Irish dissidents urged to end conflict

The Deputy First Minister of Northern Ireland Martin McGuiness has urged Irish republican dissidents to end their violence on the 20th anniversary of the ceasefire by the Irish Republican Army.

McGuiness, a former IRA commander, said the groups should "take that same step into politics and away from conflict" and that there could be "no return to the violence and repression that scarred this society for so long".

"In 1994, dialogue offered the only way out of perpetual conflict and Irish republicans entered that dialogue confidently," he said in a speech in Derry, marking the anniversary.

"Successive agreements supported by the vast majority of the Irish people have removed any rationale for armed struggle and have put in place peaceful and democratic alternatives," he said on Sunday.
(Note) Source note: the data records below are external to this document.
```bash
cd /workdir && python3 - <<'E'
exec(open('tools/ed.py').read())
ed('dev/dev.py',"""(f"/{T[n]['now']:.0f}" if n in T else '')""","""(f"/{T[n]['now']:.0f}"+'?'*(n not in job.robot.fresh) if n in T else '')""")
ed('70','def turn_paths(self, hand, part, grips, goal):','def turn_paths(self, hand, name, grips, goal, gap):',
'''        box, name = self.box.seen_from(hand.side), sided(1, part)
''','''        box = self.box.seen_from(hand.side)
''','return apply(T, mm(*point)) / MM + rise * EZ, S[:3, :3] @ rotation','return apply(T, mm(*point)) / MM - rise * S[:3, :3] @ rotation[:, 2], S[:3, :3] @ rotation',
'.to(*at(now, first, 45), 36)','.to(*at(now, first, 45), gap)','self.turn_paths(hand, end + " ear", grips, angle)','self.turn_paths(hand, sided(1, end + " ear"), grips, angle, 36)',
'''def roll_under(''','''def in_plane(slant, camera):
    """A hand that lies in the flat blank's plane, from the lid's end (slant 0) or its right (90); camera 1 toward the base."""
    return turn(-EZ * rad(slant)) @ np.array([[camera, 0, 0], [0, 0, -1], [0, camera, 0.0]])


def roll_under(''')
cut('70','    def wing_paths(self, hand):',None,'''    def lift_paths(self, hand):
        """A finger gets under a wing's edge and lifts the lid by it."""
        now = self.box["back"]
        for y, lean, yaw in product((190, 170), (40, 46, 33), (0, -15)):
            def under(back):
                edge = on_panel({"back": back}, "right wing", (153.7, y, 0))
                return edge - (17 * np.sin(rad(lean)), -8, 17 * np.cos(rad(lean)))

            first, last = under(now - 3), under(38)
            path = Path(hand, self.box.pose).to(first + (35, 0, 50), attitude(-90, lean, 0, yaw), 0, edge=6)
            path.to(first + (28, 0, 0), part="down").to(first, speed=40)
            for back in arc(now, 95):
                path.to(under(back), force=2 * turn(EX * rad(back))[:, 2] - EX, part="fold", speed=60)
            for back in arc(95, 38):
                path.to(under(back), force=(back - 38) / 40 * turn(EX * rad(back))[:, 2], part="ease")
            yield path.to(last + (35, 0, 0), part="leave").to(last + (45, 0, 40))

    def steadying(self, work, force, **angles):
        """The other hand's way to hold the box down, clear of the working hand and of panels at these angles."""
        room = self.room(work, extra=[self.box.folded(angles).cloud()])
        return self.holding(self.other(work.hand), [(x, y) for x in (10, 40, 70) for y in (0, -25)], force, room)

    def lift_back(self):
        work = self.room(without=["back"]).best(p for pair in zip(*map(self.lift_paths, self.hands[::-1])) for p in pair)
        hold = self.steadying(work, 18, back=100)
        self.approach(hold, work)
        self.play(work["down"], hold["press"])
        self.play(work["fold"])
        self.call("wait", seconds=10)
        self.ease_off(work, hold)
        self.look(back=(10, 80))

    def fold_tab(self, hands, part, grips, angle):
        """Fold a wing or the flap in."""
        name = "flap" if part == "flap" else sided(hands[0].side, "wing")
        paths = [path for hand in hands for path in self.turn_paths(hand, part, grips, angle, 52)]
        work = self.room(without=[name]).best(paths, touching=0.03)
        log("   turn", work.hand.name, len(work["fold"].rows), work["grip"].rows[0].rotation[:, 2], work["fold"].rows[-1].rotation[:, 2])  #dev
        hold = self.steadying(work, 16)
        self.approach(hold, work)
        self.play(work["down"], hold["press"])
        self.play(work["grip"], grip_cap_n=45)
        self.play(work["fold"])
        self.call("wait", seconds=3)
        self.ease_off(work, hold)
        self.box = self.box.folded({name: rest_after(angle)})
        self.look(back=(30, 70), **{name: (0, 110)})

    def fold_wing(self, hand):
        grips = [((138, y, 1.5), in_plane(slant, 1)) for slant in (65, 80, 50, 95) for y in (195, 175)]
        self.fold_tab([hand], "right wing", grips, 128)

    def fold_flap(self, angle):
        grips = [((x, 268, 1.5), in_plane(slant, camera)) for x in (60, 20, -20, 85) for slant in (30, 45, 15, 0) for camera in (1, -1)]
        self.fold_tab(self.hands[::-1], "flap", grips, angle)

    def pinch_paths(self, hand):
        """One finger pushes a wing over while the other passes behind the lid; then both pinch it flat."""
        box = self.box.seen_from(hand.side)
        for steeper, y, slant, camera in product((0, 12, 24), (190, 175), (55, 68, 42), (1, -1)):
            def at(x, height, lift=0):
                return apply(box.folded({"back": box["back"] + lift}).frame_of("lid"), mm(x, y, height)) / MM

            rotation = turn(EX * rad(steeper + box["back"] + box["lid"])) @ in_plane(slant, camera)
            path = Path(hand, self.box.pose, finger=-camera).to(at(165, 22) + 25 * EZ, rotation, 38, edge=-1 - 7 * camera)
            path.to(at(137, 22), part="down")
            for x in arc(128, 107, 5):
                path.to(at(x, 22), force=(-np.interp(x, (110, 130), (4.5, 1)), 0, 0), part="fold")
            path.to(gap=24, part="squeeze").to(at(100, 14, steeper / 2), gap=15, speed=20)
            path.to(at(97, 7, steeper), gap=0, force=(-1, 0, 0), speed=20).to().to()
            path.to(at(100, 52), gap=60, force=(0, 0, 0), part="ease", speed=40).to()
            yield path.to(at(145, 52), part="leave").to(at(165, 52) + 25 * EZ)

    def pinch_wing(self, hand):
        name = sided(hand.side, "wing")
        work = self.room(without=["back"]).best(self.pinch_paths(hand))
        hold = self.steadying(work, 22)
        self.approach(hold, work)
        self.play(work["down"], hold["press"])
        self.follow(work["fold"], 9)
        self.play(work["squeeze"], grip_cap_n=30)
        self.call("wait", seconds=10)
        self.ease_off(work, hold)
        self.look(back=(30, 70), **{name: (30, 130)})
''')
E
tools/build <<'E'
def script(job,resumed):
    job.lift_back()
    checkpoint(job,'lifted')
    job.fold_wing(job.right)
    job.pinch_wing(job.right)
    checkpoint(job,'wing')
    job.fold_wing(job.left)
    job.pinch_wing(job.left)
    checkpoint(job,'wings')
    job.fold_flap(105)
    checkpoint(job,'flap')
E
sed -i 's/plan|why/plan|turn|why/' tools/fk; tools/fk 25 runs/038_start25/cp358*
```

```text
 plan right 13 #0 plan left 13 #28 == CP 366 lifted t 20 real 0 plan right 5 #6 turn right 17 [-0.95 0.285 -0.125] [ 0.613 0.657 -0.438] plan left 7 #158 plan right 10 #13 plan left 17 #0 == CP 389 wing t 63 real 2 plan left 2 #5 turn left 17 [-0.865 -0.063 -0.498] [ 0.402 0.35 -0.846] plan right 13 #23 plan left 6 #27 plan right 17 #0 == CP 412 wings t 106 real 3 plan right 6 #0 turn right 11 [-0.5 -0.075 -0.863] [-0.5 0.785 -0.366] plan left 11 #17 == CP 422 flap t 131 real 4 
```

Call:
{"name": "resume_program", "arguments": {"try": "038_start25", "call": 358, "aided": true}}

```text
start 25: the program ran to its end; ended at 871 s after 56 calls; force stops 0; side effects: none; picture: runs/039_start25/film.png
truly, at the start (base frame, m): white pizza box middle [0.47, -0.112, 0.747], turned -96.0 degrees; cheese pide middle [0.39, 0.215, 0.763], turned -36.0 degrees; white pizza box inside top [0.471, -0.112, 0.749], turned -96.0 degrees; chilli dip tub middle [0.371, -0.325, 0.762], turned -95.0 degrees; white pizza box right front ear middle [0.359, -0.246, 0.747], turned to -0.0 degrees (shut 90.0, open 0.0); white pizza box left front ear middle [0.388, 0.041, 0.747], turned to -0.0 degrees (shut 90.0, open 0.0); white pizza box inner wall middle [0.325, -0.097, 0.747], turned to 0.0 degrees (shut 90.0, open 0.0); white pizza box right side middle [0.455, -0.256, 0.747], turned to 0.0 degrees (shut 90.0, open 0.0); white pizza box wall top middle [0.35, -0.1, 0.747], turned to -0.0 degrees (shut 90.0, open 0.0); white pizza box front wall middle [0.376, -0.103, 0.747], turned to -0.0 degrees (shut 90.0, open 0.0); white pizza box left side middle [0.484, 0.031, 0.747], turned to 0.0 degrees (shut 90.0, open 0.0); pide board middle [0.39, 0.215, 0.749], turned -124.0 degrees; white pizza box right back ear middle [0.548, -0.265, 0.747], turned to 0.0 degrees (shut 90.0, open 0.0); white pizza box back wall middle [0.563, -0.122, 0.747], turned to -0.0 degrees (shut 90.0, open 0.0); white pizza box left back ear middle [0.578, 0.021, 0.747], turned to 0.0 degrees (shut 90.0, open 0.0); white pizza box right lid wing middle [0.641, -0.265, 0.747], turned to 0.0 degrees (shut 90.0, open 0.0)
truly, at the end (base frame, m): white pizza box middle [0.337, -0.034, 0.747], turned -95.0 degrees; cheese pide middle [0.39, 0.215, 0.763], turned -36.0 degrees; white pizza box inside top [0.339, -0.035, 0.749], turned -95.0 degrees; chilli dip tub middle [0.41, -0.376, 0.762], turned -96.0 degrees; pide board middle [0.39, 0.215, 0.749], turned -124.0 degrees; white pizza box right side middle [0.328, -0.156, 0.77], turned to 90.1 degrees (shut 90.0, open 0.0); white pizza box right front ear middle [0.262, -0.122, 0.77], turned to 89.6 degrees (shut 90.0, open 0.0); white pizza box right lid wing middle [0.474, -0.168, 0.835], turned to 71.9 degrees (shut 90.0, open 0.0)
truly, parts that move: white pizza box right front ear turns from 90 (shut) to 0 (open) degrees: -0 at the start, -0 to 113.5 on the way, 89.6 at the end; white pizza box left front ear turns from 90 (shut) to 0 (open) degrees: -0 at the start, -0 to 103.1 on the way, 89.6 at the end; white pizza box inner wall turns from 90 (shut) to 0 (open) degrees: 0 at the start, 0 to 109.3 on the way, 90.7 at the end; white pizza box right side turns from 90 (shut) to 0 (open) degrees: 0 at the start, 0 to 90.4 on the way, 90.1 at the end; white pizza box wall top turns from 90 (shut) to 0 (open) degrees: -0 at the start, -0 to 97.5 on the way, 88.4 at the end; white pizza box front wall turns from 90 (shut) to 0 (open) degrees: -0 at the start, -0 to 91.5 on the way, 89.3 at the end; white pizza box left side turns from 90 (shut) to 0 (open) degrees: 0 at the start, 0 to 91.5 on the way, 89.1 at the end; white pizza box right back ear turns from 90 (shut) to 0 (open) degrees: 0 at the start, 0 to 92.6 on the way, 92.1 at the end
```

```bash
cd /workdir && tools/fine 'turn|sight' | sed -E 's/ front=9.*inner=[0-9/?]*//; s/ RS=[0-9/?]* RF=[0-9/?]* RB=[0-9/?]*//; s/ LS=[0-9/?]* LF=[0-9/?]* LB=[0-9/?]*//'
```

McGuiness criticised the Democratic Unionist Party, with which his Sinn Fein party reached a power sharing agreement in 2007.

"The absence of dialogue and a commitment to dialogue as the way to overcome disagreements is at the heart of the growing difficulties we are now facing in the peace process across a range of key issues," he said.

He said the "real threat to the political institutions is stagnation and the absence of progress".

"I have personally tried to understand and reach out to the unionist population not least in my engagements with Queen Elizabeth," he said.

"But reconciliation is not a one-way street - unionist leaders need to engage in similar initiatives. So there is an enormous onus on those who recognise the enormous progress we have made, and continue to make, since the IRA cessation in 1994 to make their voices heard."